Model training and validation

Five ML models were trained, including XGBoost, RandomForest, Light Generalized Boosting Machine, Support Vector Classifier, and regularized Logistic Regression, using the scikit-learn module v0.24.2 in Python 3.7. Each model was trained on the training sets (from the Sheba cohort) by an exhaustive search over a grid of meta-parameters, using the GridSearchCV function, with five-fold patient-grouped CV, with an objective of maximizing ROC AUC (see details in Supplementary Information, Table S1). The selection of the dynamic features was also altered during the training, using four, five, or seven of the slopes for each blood parameter, computed over various time intervals preceding the event. Different class weighting schemes were considered, including enforcing balanced weights. For every setup, defined by the choice of the model, the class weights, and the included dynamic features, the meta-parameters of the model were selected, which yielded the maximal ROC AUC. Then, the performance of all the selected models in all the setups was re-evaluated by the LOpO CV on the training set.

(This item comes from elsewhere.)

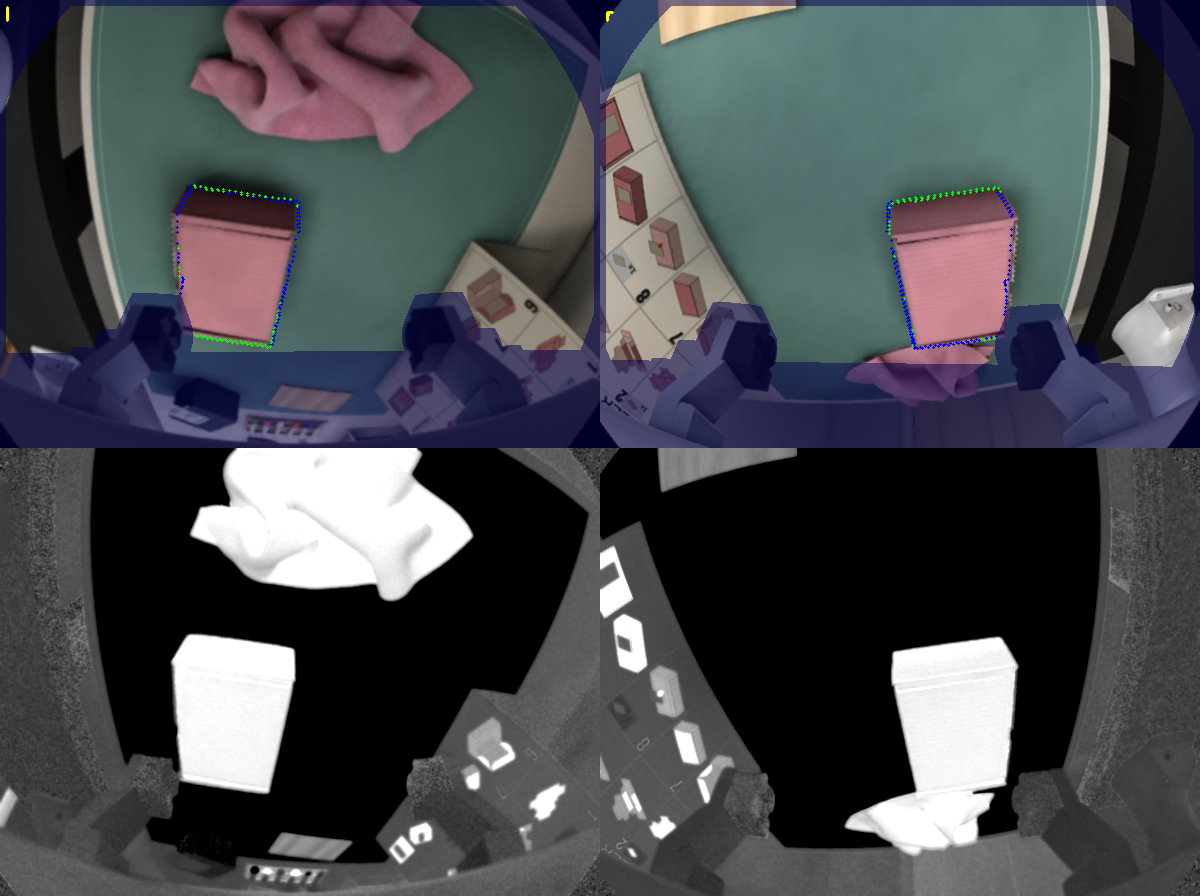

The dynamic features in the final model included slopes over the last two and seven days, and past intervals of days 4–2, 6–3, and 8–4 before the event. To calibrate the model's classification performance to a higher sensitivity level, the classification threshold of the final model was further tuned by fivefold CV on the training set for the objective of maximal specificity while maintaining sensitivity larger than 60%. The final model was tested on the internal and the external validation subsets (Table 1), constructing ROC curves, and evaluating ROC AUC, sensitivity, and specificity, with the tuned threshold values and a threshold of 0.5. All the above analysis, was performed separately for the time scopes of 48 h and 96 h, obtaining separate models and accuracy evaluations for the two time scopes.

Ethics declaration

The Institutional Review Board of the Sheba Medical Center approved the study; Helsinki Committee approval Sheba Medical Center number—20-7953 and Barzilai Medical Center approval number 0003-21.

TRIPOD guidance

The study was conveyed under transparent reporting of a multivariable prediction model for individual prognosis or diagnosis (TRIPOD) guidance34.